Taken together, the computational results are in complete accordance with the experimental observations. The high performance of SMM for 2 and 3 can be directly related to the strong axial nature of the ligand field arising from the short axial Dy–O bonds (2.108(5) Å for 2 and 2.087(3) Å for 3). Conversely, the SMM property of 1 is very poor, although the local symmetry of 1 is similar to that of 2 and 3. It is understandable that the long Dy–Cl bond generates the weak and spherical CF for 1, which may not be able to induce the strong magnetic anisotropy and afford a large mJ splitting. It is well known that the magnetic anisotropy and the local symmetry around the spin center seriously affect the properties of SMMs. The magnetic anisotropy determines the upper limit of the total CF splitting energy, while the high symmetry can suppress the QTM, resulting in the relaxation process in which the relaxation process passes through the higher excited KD. Therefore, a strong magnetic anisotropy is an essential precondition for high-performance SMMs. Despite the relatively low local symmetry around the Dy site, fascinating SMM behavior was observed for 2 and 3, which is ascribed to their strong, highly electrostatic Dy–O bond.

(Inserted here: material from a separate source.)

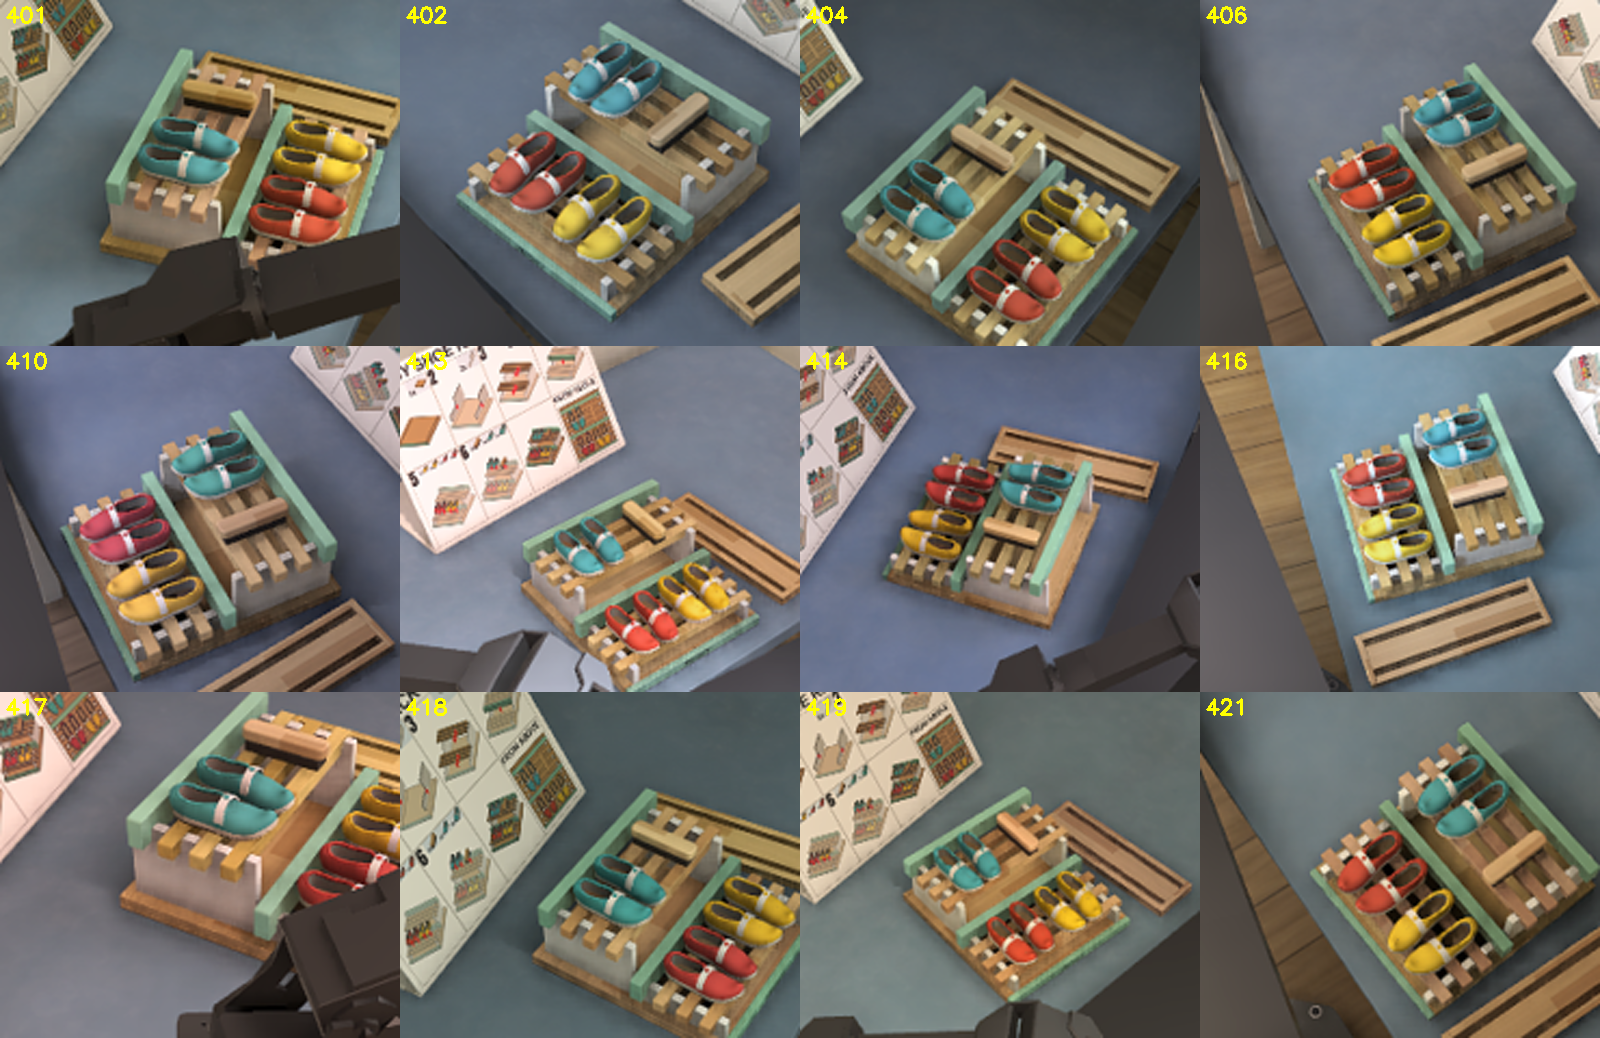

In addition, the apparent difference in the energy barrier for 2 and 3 is attributable to differences in the axial ligand. At first glance, complex 3 has a shorter axial Dy–O bond compared to 2; this should lead to a stronger axial ligand field acting on Dy(III) for 3. However, this expectation contrasts with the fact that 2 possesses a better SMM property. Actually, the Dy(III) electron density is oblate in shape, which requires the charge to be in the axial direction as much as possible. As reported previously,35,41,42 the introduction of electron-donating groups in the axial ligand improves the energy barrier. The LoProp charges in the ground KDs of 2 and 3 were calculated using the CASSCF wavefunction (Table S11), with the axial oxygen atom in 2 found to be more charged than that in 3, which is ascribable to the superior electron-donating ability of the –CH3 group compared to the phenyl group. Therefore, the axial CH3O ligand improves SMM properties. Moreover, the charges on the axial oxygen atoms of both complexes are nearly three times larger than those on the neutral nitrogen atoms, which also indicates the axial nature of the total ligand field felt by the Dy(III) ion in each case.

Conclusion

The bulky heptadentate BPA-TPA ligand was successfully used to synthesize triangular dodecahedral dysprosium(III)-based complexes with mono-axially ligated Cl (1), CH3O (2) or PhO (3) moieties. The large axial CF splitting of the J = 15/2 ground state induced by the short axial Dy–O bond results in slow magnetization relaxation through large anisotropic energy barriers (686 K for 2 and 469 K for 3). However, although the local coordination geometry of 1 was similar, only weak frequency-dependent ac signals without the χM′′ maximum were observed for complex 1, which is caused by the weak and spherical CF generated by the long Dy–Cl bond. Ab initio calculations reveal that 2 and 3 exhibit dominant magnetization reversal barriers that expand to the second and first Kramers doublets, respectively.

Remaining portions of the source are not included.